Sci-fi's Unsatisfying Sequel Problem

Recently I finished reading the sequel to Arthur C. Clarke's groundbreaking Rendezvous with Rama.  This second book in the Rama series, Rama II, details a second excursion to meet a second mysterious alien ship.  The book itself is rather uninteresting.  It follows up on many of the themes of the original novel, but fails to captivate in the same way.  Rendezvous with Rama focuses on the unknown ship's construction as the cosmonauts attempt to divine its origins and purpose.  This all established, Rama II introduces a new set of cosmonauts and delves into their interactions instead.  We do get more descriptions of the interior of the Raman ship, but they are largely just developed detail of the first novel rather than any extrapolation into new material.  There are a few revelations, but these are never built upon.  For example, one of the cosmonauts (in an unresolved treachery plot) runs across doppelgängers of the first crew to visit the first ship.  This should be a major turning point of the novel because it reveals that the first interstellar ship is in contact with the second, despite there being no evidence of any sentient alien crew, and also that the "biots," or robotic alien animals that both human crews encounter may actually be replications of species that the ship had previously been in contact with.  The discovery goes largely uncommented upon.

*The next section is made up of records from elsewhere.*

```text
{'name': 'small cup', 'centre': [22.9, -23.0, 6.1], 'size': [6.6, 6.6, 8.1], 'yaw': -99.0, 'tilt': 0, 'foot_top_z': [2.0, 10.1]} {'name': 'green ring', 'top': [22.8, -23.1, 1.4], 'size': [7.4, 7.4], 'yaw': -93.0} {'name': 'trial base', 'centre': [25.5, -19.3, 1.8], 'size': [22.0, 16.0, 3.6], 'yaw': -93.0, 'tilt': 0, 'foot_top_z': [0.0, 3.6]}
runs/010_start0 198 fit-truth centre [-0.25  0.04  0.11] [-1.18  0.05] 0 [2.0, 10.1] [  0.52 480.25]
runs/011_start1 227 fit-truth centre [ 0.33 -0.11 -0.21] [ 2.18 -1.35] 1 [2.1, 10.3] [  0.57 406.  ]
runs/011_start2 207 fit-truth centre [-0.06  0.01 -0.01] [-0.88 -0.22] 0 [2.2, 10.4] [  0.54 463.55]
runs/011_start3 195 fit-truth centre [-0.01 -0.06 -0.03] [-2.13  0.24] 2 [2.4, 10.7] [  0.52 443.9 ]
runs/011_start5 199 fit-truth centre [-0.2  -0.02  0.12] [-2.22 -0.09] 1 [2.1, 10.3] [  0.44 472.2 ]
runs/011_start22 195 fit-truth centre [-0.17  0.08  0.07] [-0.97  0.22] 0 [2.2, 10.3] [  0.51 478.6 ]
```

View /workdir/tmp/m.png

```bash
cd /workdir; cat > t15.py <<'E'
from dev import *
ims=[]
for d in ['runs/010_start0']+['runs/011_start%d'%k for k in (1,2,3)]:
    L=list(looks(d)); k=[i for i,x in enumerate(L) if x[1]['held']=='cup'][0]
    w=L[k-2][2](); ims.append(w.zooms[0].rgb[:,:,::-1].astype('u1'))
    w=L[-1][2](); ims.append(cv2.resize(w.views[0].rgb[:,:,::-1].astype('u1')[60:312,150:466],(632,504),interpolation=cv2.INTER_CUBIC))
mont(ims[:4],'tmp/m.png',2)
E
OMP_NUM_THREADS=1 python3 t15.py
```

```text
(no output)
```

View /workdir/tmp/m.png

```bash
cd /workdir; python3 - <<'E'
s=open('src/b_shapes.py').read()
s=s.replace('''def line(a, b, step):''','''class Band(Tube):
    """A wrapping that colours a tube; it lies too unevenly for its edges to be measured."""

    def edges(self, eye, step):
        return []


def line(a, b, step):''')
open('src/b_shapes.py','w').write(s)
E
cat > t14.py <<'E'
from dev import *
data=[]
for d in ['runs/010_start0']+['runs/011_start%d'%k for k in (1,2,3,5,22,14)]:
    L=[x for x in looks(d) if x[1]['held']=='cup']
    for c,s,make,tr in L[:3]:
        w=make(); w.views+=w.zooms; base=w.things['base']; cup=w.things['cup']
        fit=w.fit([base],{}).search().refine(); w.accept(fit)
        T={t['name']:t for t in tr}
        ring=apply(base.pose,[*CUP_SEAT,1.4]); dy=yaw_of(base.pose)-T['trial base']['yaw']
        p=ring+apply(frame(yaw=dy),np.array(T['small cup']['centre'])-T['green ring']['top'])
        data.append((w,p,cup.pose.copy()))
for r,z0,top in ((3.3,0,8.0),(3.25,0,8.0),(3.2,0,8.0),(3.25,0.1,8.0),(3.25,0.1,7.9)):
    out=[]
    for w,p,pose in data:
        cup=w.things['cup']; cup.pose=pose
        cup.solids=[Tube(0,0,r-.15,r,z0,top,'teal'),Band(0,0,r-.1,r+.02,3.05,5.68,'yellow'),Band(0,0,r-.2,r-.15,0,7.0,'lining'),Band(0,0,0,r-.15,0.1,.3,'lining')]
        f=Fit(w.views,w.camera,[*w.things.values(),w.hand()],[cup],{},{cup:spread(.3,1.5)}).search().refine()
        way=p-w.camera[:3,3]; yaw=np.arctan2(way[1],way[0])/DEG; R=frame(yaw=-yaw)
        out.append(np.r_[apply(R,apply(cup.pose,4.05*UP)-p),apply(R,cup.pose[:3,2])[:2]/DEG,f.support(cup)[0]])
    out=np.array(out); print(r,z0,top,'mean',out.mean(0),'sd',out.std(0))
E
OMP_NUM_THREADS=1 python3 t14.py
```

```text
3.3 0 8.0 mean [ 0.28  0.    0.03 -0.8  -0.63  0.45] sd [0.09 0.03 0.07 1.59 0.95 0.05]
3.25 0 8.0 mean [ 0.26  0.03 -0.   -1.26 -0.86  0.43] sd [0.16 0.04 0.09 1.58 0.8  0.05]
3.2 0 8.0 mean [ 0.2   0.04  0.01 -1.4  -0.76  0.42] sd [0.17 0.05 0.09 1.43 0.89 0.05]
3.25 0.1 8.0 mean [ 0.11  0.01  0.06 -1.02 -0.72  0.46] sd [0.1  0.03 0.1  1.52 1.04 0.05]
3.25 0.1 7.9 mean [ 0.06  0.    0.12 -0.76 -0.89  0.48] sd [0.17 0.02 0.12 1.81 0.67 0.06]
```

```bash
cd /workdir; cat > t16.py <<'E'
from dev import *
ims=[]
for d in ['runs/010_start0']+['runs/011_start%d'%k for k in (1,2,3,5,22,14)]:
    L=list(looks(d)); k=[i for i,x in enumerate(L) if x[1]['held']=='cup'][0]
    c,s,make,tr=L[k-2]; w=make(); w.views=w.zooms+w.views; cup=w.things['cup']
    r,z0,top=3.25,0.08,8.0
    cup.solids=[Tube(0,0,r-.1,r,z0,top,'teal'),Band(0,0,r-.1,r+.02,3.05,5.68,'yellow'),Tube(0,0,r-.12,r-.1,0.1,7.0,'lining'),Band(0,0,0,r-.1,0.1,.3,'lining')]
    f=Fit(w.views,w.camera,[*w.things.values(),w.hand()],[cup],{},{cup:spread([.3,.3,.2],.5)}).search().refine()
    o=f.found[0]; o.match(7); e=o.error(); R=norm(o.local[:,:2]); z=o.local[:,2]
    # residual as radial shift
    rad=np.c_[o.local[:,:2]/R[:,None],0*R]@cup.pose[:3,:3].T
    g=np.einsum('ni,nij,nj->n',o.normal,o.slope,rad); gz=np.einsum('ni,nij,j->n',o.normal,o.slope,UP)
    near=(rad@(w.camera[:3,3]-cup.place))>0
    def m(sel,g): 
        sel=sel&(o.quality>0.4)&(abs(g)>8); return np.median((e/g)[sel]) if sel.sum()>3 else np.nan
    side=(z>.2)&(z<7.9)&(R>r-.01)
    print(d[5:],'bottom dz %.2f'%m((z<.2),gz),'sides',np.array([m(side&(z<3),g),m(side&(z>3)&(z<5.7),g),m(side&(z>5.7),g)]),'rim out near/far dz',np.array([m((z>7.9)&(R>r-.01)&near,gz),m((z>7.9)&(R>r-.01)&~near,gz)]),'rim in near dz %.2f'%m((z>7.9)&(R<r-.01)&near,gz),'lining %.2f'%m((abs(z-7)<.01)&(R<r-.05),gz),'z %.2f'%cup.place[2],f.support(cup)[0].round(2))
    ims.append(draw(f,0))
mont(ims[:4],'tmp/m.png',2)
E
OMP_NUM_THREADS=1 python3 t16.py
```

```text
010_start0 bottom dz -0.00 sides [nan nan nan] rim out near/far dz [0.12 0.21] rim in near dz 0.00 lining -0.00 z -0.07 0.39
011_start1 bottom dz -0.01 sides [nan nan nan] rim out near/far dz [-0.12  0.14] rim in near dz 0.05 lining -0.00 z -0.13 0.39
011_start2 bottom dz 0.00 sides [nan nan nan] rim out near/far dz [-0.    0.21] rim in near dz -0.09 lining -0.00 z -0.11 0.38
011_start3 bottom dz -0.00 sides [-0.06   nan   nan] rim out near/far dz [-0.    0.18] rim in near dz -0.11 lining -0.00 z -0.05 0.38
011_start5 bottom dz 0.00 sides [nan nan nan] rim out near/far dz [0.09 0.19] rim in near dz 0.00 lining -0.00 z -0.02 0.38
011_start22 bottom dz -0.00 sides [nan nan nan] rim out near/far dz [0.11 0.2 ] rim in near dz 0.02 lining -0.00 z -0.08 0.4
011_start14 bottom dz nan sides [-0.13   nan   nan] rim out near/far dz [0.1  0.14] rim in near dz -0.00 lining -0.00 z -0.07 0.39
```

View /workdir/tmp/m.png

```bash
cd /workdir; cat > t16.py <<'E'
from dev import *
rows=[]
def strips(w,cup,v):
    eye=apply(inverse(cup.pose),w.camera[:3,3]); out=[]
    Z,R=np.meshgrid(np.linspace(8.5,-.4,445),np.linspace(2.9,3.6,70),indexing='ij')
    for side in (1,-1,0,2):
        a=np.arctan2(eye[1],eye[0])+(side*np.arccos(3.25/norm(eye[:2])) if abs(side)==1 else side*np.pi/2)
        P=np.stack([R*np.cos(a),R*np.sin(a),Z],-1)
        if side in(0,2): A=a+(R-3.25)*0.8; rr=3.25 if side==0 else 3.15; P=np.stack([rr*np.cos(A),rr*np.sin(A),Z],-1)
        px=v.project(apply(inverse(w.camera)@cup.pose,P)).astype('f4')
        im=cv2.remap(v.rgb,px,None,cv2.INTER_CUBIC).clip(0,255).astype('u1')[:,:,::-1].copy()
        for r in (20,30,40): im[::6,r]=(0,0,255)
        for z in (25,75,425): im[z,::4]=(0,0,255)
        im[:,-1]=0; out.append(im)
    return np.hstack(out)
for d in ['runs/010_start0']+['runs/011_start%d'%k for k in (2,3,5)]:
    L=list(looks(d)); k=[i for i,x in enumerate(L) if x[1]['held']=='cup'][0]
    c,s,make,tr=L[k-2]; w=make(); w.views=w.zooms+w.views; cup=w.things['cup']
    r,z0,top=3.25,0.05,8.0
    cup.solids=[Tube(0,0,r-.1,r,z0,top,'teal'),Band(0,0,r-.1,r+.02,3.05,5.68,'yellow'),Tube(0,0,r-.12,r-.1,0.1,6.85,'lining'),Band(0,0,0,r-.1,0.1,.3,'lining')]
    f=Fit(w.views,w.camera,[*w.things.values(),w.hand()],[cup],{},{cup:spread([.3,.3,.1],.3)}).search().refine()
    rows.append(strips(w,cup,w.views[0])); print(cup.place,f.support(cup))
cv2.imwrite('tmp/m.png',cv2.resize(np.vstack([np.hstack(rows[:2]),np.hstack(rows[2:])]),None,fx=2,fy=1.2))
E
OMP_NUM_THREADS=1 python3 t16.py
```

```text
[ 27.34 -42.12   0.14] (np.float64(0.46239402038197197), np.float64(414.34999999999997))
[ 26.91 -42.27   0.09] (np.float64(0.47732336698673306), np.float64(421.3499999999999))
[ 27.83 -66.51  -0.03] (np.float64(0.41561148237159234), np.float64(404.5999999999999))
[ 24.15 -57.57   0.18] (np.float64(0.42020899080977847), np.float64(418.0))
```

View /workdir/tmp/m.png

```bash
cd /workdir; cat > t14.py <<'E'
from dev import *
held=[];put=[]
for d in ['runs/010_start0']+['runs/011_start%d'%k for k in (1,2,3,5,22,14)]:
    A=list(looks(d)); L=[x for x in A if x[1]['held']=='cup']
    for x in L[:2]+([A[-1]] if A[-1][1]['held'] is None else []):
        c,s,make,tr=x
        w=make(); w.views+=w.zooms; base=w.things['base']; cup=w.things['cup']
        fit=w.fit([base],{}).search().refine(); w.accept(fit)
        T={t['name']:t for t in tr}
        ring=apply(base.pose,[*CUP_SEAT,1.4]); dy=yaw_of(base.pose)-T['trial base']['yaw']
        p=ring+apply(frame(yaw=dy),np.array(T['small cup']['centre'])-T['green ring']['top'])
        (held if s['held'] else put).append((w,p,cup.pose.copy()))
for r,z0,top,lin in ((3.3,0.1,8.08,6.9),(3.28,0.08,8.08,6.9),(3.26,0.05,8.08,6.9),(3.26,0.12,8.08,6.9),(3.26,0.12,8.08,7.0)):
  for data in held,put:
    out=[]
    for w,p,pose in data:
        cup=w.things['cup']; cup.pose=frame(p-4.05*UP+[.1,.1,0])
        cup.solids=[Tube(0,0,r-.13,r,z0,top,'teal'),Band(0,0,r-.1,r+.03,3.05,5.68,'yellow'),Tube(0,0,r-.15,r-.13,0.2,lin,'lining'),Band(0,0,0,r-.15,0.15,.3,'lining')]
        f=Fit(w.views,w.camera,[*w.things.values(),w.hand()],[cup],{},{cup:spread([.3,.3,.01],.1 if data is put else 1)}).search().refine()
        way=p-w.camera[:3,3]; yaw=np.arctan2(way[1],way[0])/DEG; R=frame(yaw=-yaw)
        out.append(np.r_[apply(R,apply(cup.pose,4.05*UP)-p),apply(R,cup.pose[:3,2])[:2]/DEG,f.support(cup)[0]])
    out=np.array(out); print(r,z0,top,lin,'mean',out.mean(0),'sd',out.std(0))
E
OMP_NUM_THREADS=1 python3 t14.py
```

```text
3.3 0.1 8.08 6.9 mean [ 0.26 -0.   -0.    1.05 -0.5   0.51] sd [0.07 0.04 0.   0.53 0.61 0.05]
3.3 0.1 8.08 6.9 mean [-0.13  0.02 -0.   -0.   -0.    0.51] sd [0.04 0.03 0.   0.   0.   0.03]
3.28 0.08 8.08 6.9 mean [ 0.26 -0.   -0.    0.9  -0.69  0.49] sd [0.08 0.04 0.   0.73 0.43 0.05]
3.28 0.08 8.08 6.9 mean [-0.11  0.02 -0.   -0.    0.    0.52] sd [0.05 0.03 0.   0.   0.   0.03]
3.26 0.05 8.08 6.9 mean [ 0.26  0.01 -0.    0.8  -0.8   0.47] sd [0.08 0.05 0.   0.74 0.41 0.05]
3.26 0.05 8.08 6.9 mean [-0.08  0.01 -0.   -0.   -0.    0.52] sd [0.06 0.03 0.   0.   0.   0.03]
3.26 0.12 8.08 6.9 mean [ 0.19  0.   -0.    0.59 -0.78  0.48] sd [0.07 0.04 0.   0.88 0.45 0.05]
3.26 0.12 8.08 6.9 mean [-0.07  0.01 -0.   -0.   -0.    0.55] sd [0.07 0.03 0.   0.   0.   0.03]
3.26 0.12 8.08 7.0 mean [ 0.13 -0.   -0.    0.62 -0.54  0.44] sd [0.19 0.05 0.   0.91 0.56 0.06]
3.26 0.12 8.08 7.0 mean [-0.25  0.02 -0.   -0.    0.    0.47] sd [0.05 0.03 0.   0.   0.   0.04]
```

The problem with Rama II is one that pervades a certain era of sci-fi.  Clarke's other noted series, 2001 and its sequels suffered the same fate as well as Asimov's Foundation series, among others.  These series all began as brilliant one-off novels that foundered and lost their way.  Rama II was unnecessary and I cannot imagine that the remaining sequels get any better.  In fairness, Rama II has the potential to be a good stand-alone.  The character development is good and there is the making of a good thriller plot within the novel.  However, as a sequel to Rendezvous with Rama, it breaks too sharply from the thematics that made the original striking.
I read the first novel long after I had begun reading hard sci-fi such as that written by Kim Stanley Robinson, but is easy to see the influence that Rendezvous had on Robinson's work.  That novel is deeply invested in the logistics of interstellar travel and the difficulties humans would face when trying to interact with a true alien culture/technology.  There is some character drama in the book, but it is largely in service to this main theme.  Rama II loses that focus.